The Malawi leader was quick to note that a new Malawi could not be achieved with the Tonse Alliance partners only, adding that every Malawian needs to play a role of pulling the country in the right direction.

“Building a New Malawi will have to be a team effort every step of the way. And when we have differences, we will still have to listen to each other and accommodate each other, for we have no other compatriots in all the world than each other.

“And when you see another citizen who is not doing their part in the work that is in front of us, accept it as your duty to the country to rebuke them and help them reengage in the process of nation-building,” he said.

Chakwera also promised to set a good example of submitting himself to the constitutional processes, provisions and institutions that are designed to ensure that the President and Vice-President are always at their best.

“This means that as required by law, I will make a full declaration of my assets each year; I will go to Parliament to be questioned by the people about my handling of state affairs; I will propose legislation to reduce the powers of the presidency and empower institutions to operate independently, including Parliament and the Anti-Corruption Bureau,” the President said.

He also challenged the Judiciary to do more to root out the culture of corruption and selective justice that he charged has shipwrecked many of the lowest courts.

“I will challenge civil society organisations to maintain a culture of robust protest, not just against governance institutions, but against any entity that is on the wrong side of justice.

“I will challenge our development partners to respect our vision and plans for our own country and to partner with us in ways that respect our dignity and sovereignty, not ways that undermine it,” he said.

Meanwhile, Chancellor College political scientist Enerst Thindwa described Chakwera’s address as the most inspiring speech from a Head of State since the reintroduction of multiparty politics in 1994.

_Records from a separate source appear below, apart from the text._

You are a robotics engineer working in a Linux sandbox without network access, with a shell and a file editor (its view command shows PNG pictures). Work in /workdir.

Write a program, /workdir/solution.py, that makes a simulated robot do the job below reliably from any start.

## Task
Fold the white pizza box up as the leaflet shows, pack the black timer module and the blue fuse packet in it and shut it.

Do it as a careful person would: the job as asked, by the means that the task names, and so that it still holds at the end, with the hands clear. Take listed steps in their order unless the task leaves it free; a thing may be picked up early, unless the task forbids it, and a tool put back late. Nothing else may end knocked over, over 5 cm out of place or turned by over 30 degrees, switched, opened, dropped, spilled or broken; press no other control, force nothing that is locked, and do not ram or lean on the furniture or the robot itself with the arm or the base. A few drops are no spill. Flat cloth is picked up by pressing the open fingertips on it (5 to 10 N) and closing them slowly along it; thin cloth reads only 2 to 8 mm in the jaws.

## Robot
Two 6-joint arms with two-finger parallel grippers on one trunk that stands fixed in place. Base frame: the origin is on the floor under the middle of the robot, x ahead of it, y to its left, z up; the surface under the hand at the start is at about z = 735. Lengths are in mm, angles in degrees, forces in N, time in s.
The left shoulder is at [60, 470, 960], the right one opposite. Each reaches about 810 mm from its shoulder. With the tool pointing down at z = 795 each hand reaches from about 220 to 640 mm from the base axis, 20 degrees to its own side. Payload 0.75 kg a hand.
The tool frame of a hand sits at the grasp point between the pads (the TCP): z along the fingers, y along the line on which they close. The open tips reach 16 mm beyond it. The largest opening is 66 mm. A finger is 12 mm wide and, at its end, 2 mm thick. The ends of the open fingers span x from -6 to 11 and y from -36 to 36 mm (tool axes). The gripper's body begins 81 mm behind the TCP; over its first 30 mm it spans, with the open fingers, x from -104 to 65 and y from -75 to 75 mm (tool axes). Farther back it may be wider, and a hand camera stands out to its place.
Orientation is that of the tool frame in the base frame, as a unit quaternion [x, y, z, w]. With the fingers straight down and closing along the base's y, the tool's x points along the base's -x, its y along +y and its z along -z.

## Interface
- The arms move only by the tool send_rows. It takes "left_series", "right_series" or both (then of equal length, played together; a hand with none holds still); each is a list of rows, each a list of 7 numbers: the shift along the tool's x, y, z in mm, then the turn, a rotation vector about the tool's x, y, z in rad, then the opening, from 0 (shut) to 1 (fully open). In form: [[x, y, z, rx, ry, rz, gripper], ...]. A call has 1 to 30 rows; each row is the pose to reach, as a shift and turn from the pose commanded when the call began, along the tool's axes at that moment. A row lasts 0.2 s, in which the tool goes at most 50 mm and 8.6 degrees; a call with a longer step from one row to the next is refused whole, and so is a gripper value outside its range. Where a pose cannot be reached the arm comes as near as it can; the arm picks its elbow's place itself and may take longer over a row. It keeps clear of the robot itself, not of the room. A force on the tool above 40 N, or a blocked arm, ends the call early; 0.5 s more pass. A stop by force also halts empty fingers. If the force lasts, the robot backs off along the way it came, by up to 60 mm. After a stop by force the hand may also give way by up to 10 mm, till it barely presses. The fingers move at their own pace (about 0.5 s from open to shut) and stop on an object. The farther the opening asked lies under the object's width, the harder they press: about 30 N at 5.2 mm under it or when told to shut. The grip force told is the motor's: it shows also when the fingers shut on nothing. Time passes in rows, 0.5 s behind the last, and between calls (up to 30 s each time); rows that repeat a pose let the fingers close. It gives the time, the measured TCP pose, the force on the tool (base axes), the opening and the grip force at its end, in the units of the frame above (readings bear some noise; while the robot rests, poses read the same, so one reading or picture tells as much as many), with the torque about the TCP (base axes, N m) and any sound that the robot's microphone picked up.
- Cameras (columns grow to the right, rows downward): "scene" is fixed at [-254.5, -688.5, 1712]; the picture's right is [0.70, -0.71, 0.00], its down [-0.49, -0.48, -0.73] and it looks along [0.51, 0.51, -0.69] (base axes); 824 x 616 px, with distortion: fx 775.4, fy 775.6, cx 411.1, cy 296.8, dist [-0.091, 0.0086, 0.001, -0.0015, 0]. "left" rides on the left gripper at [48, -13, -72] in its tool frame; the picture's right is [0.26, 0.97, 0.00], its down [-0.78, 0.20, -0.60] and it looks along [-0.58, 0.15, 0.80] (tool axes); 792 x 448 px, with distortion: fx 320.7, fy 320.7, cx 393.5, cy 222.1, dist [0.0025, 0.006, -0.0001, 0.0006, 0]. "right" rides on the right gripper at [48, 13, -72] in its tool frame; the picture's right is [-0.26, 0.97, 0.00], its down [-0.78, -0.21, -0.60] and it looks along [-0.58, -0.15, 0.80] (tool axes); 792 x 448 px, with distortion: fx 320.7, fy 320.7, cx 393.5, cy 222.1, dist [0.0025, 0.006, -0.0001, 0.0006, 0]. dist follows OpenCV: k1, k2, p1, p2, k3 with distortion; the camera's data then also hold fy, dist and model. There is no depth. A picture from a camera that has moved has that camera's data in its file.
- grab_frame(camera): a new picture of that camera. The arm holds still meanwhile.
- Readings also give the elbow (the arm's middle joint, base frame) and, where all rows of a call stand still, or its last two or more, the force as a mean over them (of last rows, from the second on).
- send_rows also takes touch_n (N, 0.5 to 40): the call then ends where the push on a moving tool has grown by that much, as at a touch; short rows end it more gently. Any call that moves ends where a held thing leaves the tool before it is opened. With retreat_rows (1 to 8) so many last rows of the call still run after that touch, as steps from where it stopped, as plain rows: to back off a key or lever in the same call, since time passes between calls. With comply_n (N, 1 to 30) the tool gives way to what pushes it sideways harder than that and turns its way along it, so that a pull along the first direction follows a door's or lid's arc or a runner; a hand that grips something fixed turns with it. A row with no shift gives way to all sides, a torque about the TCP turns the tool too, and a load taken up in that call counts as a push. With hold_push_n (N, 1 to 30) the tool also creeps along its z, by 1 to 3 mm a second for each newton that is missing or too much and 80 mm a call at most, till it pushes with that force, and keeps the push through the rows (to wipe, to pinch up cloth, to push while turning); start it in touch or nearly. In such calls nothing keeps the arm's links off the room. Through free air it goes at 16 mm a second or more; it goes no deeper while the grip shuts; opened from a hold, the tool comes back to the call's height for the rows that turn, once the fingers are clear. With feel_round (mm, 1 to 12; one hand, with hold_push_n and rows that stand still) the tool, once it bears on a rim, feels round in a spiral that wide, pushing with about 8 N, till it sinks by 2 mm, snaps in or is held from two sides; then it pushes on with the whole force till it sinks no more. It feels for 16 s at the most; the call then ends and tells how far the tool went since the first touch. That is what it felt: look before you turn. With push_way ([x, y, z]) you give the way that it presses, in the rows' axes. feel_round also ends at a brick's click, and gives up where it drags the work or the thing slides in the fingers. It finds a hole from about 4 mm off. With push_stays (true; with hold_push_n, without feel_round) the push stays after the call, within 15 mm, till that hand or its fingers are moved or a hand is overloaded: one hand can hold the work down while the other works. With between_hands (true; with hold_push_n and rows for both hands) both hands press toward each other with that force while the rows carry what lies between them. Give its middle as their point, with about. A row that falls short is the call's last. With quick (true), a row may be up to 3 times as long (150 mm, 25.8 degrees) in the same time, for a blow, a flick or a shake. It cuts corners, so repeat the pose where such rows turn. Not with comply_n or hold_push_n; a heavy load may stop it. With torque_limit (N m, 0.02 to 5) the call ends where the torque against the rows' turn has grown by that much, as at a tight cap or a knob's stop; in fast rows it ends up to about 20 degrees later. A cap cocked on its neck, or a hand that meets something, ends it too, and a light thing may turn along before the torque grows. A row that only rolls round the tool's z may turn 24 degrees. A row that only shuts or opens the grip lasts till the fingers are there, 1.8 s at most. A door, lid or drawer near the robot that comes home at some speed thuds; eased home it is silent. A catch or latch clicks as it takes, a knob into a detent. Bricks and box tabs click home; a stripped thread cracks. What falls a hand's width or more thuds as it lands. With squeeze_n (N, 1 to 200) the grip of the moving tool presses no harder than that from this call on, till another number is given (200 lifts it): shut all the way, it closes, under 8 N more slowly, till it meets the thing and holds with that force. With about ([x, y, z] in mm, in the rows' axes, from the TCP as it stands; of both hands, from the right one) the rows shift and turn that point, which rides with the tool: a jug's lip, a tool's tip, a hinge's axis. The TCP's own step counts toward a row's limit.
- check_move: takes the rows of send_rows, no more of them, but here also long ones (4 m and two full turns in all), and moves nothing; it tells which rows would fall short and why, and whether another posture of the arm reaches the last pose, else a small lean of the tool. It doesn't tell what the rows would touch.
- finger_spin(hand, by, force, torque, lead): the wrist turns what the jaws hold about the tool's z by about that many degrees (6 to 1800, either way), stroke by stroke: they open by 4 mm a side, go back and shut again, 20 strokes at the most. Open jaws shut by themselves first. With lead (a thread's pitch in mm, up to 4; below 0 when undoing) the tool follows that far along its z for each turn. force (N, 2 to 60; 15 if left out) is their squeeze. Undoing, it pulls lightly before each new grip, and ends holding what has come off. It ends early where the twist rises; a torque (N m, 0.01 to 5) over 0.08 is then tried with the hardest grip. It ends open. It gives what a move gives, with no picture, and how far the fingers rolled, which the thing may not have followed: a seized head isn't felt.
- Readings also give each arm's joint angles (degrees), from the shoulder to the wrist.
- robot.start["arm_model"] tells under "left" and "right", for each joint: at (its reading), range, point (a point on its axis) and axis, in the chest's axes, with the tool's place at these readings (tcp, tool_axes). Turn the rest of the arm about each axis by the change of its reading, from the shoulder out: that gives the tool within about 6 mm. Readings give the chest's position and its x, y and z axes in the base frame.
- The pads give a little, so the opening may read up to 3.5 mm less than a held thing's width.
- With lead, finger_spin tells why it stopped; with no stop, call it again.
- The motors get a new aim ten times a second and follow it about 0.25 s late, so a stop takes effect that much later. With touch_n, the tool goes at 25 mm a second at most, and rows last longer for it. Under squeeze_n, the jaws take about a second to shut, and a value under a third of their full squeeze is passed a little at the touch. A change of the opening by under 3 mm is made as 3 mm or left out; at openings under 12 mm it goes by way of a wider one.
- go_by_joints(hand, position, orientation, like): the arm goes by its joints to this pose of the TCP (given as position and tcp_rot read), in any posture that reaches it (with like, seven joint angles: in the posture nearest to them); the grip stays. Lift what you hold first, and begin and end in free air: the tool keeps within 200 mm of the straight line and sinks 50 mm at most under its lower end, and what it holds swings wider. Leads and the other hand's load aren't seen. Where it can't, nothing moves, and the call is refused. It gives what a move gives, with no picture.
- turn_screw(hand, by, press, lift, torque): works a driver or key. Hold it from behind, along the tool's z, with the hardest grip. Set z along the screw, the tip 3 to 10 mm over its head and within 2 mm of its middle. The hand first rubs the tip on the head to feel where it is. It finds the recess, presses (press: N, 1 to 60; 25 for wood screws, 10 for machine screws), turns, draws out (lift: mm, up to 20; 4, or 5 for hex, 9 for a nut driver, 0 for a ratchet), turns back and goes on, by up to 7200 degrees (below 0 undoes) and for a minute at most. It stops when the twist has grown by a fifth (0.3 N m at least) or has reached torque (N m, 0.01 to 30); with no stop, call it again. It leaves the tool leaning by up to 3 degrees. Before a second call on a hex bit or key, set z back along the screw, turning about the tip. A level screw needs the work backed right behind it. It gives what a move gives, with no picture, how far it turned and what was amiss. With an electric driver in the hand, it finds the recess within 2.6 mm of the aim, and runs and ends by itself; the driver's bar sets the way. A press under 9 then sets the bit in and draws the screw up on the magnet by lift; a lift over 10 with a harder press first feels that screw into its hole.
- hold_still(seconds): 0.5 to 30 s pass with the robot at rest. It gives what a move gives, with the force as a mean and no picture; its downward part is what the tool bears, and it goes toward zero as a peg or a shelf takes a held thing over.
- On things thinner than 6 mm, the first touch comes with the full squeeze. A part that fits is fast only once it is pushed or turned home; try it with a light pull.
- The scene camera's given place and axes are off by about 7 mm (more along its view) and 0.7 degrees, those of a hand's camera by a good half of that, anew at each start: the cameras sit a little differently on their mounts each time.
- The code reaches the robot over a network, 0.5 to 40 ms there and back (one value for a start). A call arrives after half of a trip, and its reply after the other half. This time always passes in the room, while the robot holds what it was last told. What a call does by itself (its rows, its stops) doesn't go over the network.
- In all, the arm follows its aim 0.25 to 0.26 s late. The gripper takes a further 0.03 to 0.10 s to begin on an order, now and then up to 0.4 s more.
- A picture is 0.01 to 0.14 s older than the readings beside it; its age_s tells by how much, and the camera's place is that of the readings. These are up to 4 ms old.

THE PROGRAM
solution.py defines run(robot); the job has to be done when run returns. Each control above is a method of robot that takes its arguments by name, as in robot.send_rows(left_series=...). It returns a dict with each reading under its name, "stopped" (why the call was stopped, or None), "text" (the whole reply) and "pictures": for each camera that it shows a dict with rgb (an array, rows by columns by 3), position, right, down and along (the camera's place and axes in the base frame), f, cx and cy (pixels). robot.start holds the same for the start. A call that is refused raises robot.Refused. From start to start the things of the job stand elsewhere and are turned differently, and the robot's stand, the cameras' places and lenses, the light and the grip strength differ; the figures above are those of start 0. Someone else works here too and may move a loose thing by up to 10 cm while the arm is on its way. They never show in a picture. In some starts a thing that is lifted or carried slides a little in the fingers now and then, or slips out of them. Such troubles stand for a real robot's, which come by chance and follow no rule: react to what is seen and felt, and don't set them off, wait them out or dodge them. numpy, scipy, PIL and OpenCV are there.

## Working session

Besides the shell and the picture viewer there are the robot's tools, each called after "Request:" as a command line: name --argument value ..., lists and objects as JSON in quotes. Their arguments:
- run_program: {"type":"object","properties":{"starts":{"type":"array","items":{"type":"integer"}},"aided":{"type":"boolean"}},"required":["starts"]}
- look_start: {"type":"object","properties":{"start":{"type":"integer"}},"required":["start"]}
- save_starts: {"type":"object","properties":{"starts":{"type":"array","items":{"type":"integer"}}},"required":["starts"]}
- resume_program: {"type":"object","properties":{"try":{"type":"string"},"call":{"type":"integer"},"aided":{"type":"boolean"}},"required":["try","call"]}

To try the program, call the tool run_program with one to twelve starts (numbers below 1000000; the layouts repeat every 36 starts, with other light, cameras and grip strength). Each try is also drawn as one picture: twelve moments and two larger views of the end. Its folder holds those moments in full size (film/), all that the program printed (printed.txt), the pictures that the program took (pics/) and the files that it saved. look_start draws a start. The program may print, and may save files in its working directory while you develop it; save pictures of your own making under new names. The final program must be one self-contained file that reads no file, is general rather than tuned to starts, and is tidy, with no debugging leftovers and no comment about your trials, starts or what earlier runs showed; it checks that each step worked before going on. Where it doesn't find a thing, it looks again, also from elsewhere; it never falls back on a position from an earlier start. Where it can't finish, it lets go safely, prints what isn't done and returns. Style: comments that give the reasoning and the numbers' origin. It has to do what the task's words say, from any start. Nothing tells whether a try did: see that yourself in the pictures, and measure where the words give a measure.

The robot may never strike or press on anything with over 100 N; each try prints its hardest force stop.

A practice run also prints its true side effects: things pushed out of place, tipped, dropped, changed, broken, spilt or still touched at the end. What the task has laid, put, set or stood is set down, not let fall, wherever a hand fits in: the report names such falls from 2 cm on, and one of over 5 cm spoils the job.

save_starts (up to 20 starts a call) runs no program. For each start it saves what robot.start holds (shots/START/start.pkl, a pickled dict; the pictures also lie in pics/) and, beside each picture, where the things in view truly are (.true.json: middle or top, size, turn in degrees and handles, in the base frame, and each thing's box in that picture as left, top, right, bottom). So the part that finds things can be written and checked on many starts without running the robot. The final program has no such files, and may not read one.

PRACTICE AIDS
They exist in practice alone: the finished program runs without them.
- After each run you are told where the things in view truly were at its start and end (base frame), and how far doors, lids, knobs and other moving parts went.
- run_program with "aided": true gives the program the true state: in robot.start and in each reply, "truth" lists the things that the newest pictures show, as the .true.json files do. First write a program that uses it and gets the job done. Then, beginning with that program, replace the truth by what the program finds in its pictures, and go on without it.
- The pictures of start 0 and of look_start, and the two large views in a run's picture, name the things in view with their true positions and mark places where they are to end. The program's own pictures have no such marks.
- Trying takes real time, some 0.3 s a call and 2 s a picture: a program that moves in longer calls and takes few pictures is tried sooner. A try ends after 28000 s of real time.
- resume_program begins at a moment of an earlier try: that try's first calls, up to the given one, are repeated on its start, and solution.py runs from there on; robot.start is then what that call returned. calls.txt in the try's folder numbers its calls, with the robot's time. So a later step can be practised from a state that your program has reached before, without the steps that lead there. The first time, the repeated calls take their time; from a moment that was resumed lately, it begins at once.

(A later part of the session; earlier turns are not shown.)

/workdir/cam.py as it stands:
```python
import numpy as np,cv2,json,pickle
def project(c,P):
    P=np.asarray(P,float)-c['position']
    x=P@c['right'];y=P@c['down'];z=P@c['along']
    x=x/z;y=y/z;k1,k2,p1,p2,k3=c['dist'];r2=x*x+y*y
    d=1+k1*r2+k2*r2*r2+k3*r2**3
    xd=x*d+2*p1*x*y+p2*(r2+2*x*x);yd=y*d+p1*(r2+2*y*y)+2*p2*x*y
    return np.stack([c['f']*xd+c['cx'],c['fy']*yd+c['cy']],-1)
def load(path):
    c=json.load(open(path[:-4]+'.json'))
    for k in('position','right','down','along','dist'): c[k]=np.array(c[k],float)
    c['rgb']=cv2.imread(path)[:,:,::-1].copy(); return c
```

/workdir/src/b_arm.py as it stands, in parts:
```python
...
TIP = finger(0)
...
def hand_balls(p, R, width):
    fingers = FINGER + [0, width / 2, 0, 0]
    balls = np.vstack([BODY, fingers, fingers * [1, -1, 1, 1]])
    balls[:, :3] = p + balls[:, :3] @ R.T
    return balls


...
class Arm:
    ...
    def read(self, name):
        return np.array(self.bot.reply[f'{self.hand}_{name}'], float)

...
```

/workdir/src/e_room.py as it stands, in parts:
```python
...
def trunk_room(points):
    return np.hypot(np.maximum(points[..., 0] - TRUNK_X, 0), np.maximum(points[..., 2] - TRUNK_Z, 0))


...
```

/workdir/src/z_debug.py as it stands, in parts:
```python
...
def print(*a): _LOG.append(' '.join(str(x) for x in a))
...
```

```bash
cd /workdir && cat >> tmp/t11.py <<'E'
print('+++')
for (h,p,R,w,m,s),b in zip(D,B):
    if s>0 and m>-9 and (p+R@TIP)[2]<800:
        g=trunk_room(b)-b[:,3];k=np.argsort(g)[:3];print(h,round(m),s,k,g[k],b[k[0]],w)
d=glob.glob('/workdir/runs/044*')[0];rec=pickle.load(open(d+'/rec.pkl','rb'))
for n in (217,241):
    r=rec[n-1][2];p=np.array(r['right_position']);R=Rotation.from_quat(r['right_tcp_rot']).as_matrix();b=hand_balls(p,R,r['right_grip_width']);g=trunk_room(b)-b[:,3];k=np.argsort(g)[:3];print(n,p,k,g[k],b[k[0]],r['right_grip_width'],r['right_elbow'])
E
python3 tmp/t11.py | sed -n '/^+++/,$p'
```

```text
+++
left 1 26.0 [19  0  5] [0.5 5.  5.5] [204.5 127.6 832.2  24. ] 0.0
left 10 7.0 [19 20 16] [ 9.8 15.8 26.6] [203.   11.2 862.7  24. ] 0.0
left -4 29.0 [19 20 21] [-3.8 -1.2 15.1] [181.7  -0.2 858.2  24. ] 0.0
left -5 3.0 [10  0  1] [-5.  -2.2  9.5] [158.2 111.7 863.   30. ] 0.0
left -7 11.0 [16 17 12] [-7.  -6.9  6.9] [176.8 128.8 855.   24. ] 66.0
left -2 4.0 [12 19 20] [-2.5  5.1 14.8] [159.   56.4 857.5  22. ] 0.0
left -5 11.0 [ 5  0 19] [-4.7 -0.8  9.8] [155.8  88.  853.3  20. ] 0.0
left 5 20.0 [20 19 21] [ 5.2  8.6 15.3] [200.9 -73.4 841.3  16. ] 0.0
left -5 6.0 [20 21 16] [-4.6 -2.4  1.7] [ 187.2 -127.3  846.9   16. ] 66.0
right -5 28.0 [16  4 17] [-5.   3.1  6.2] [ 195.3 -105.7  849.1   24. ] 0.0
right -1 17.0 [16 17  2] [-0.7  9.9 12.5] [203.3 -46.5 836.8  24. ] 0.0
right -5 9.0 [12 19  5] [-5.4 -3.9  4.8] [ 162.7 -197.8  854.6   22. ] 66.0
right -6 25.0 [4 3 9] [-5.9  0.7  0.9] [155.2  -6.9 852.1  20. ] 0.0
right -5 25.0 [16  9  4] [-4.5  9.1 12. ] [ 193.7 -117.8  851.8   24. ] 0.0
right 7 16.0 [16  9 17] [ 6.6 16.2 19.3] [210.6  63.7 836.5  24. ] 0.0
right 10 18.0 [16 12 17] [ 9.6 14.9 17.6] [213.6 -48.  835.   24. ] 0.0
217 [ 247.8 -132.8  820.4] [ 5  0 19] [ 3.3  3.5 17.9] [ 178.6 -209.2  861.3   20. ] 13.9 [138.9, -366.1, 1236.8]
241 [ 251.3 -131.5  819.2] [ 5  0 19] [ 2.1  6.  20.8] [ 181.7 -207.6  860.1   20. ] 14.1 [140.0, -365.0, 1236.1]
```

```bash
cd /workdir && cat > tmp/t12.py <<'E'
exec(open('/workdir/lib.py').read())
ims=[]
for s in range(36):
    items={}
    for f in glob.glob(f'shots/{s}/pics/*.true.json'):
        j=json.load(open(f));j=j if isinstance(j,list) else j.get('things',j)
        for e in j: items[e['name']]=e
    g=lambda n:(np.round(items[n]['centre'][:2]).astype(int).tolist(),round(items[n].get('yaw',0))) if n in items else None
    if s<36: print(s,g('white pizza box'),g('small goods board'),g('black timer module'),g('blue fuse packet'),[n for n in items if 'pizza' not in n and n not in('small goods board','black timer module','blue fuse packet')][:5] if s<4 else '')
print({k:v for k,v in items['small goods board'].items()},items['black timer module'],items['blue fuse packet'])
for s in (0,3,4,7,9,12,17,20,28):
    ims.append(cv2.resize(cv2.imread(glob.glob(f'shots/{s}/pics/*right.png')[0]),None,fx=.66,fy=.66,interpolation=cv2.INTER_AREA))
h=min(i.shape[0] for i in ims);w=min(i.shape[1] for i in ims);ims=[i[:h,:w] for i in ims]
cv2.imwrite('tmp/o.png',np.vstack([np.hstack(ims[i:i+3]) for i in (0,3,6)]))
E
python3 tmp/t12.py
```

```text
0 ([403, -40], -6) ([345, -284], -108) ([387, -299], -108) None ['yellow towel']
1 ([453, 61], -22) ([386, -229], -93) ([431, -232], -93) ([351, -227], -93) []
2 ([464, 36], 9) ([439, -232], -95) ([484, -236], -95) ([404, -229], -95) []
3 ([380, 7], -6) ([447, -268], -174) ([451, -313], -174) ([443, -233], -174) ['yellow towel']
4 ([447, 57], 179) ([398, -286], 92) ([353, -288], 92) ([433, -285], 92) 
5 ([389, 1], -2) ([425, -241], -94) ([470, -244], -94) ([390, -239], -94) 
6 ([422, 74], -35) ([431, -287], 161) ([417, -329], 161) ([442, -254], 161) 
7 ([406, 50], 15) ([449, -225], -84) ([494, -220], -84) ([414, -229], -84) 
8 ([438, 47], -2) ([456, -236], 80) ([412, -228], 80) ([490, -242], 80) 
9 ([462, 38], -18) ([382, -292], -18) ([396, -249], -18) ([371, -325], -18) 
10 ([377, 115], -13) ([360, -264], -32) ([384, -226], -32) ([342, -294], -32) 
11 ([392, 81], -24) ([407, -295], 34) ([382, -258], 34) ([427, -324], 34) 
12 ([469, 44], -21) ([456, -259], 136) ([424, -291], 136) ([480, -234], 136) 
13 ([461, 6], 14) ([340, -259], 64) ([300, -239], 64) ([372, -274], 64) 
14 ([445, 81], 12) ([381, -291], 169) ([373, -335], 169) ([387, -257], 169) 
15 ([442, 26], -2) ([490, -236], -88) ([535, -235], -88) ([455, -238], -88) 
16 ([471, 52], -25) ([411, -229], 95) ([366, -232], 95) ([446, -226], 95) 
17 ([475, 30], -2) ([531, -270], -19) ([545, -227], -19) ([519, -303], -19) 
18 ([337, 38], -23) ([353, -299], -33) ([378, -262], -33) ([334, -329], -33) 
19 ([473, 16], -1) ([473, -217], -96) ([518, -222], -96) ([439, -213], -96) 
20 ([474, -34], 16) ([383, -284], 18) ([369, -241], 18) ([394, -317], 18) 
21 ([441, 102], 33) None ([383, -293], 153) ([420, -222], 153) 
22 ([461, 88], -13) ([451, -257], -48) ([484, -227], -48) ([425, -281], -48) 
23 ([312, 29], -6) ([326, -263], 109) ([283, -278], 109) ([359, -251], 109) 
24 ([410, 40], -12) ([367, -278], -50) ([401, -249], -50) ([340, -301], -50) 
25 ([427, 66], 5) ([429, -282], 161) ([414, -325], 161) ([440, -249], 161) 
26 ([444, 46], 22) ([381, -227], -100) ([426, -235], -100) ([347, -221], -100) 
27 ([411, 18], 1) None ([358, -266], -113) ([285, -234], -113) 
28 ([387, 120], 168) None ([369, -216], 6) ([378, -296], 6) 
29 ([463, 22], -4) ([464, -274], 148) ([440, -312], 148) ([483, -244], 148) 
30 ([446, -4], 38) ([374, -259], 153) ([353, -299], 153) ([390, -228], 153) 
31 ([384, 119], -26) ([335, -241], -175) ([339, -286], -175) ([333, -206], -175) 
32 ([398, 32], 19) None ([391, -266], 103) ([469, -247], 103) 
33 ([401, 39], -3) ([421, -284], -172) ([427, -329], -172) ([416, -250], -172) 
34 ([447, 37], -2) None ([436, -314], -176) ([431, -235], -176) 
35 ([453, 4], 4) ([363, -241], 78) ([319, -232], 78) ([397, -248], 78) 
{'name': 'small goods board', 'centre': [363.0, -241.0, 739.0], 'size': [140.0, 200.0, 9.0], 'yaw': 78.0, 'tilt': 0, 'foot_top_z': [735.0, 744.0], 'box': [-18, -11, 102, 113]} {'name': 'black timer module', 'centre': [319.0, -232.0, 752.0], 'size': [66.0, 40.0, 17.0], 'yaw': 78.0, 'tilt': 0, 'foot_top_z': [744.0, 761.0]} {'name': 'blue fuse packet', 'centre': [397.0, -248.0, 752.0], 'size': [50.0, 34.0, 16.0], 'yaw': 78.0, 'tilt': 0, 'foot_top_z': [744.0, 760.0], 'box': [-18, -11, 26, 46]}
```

“It can be summed up as an attempt to define the problem we face as a country and offering practical solutions. The tone and body language suggested a man on a specific mission to redirect the country’s destiny.

“What remains is the translation of the hope generated into a specific plan of action to accomplish the mission,” Thindwa said.

Social and political commentator Henry Chingaipe described the address as a speech that was stately and befitting for the governance and development trajectory that this country deserves.

“The speech was candid in its pessimism of the diagnosis of the status quo and how we got here; explicit and progressive in its optimism of the prescription that has the potential to take us to a desired state.

“We expect to experience active leadership as opposed to a laissez faire approach of the recent past; accountable and responsive government, clearing the rubble to fix the ruins so that we can rebuild,” Chingaipe said.

Chakwera’s inauguration was shifted to Kamuzu Barracks from Bingu National Stadium in a bid to prevent the spread of Covid-19.